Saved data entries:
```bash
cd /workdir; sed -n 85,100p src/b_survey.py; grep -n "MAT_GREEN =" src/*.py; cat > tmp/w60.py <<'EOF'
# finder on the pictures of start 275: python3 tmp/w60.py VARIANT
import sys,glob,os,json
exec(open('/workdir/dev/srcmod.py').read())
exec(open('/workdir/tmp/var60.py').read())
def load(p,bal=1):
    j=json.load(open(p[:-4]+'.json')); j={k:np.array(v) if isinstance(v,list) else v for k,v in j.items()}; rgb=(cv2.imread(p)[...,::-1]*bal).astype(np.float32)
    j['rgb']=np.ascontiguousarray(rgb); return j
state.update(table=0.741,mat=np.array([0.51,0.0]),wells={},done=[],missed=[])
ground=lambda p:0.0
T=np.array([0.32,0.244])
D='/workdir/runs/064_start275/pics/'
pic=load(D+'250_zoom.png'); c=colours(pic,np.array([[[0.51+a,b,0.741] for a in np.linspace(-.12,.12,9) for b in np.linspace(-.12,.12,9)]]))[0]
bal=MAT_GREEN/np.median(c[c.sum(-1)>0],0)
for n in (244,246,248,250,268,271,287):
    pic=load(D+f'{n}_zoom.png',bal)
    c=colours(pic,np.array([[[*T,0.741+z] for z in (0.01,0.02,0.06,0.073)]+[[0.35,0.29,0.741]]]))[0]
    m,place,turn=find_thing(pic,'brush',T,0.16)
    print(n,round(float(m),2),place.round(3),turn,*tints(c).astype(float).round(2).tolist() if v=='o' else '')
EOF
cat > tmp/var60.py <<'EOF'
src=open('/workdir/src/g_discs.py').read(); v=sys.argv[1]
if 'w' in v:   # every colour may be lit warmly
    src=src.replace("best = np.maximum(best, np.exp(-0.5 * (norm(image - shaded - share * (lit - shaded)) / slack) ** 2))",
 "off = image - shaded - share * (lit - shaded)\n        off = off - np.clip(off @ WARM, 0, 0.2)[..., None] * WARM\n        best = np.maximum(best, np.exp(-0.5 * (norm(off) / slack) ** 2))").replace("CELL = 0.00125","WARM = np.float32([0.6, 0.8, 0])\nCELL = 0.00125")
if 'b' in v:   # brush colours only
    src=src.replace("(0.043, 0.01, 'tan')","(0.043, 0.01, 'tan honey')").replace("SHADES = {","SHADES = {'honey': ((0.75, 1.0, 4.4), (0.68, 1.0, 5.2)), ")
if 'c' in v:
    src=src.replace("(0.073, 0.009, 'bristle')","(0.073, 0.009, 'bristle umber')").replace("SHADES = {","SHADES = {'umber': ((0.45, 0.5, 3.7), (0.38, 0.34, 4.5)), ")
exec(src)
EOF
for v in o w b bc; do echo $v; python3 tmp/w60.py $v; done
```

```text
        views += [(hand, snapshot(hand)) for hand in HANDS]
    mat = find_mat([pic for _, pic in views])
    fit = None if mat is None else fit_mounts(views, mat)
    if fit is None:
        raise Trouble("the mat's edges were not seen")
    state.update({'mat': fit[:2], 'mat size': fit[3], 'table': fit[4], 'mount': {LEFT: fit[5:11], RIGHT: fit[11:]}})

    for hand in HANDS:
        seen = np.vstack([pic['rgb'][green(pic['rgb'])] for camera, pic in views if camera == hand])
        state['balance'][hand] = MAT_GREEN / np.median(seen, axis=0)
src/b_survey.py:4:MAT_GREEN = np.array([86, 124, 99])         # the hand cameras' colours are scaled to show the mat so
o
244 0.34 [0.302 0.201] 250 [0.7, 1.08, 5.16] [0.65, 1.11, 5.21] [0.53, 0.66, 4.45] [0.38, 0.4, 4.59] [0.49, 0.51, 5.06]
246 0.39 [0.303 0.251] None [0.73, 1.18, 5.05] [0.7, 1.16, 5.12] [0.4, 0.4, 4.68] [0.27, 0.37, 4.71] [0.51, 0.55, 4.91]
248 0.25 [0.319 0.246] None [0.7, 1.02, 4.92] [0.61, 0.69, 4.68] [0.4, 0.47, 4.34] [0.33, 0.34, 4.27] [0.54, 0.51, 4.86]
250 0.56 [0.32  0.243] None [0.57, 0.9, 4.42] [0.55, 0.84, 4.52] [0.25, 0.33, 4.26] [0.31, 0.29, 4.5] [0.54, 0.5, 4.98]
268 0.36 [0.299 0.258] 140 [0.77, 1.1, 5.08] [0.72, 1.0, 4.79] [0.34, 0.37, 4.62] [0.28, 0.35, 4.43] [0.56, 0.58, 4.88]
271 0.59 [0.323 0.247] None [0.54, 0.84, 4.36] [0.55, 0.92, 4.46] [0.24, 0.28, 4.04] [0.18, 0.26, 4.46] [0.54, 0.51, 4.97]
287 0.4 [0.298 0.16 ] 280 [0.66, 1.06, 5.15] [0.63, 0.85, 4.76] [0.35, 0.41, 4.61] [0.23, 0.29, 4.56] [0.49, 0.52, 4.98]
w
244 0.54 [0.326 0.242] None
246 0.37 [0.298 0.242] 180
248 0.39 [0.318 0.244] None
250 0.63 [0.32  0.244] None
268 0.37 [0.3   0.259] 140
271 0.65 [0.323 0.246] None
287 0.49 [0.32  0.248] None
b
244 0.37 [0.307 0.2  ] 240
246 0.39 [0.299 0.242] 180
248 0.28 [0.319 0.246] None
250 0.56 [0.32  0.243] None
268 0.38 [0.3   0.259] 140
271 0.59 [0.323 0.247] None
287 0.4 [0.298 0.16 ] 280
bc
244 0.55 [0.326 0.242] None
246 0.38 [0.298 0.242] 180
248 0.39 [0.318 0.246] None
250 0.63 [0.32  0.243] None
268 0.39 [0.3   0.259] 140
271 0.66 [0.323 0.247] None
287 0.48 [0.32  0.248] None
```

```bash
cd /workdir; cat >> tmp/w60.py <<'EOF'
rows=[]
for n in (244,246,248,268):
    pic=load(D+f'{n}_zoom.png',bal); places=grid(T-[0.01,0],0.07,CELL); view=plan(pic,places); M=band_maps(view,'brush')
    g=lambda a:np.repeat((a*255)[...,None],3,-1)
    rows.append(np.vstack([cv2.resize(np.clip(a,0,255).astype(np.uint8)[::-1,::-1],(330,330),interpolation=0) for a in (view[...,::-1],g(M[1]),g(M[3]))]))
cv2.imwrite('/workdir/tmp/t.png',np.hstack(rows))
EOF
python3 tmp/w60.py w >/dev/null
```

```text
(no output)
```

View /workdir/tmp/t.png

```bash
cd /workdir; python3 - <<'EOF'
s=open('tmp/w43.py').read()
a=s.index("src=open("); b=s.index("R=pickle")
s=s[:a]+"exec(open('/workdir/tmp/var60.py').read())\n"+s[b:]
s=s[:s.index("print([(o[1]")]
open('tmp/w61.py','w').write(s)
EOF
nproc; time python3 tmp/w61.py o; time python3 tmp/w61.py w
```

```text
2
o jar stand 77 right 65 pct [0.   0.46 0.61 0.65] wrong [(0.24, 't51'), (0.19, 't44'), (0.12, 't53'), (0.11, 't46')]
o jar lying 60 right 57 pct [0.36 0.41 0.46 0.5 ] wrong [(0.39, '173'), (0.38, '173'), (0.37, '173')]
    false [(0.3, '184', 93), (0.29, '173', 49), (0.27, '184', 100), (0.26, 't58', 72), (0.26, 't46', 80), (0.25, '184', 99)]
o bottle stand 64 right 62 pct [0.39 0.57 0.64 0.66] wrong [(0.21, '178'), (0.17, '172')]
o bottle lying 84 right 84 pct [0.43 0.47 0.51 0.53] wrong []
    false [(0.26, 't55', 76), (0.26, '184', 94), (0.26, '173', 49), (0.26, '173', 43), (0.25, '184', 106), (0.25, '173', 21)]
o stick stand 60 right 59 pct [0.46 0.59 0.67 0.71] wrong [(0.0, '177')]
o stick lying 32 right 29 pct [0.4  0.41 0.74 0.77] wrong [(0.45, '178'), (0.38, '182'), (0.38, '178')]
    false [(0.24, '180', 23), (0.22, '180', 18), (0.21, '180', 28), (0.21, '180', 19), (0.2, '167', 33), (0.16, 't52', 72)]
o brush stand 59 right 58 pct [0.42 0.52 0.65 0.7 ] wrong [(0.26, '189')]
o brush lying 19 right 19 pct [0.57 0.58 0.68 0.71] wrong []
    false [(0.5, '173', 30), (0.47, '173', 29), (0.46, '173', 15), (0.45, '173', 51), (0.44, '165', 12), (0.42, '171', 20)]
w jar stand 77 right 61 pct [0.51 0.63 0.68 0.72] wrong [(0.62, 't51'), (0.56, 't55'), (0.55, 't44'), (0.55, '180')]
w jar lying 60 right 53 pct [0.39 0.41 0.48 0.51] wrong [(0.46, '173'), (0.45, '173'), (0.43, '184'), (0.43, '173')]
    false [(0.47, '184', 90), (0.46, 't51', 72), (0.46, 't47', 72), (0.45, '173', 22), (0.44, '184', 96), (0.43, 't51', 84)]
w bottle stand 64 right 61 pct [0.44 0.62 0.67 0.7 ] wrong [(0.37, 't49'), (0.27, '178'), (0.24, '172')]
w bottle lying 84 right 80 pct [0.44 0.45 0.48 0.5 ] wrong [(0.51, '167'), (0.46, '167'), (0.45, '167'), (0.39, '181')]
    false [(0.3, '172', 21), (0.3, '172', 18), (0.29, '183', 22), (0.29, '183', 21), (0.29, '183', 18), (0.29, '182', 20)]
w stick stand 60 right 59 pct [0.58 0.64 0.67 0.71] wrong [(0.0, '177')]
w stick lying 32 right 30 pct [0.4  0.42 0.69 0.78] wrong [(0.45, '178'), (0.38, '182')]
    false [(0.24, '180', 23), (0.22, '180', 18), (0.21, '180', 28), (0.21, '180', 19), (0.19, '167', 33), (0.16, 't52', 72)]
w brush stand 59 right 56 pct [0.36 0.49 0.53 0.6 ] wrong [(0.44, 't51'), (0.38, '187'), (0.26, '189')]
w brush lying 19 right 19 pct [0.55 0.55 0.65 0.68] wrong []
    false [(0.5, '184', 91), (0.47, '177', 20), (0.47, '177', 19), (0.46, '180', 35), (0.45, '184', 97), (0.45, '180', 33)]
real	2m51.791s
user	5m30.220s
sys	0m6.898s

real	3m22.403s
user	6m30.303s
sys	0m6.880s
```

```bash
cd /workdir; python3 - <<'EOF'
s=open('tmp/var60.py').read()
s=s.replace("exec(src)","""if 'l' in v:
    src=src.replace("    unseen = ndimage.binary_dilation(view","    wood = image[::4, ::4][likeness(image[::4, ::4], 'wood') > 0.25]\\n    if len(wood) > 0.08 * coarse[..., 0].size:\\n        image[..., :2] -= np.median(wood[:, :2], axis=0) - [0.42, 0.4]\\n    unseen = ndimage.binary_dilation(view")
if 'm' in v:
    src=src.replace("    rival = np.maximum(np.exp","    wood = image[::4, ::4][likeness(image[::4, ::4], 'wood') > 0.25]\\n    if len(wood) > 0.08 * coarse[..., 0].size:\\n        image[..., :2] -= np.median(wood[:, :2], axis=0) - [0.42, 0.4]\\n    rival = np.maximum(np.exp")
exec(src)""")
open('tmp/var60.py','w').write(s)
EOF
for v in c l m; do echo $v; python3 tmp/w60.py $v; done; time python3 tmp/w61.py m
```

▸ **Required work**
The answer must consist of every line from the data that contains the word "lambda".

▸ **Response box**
ground=lambda p:0.0
    g=lambda a:np.repeat((a*255)[...,None],3,-1)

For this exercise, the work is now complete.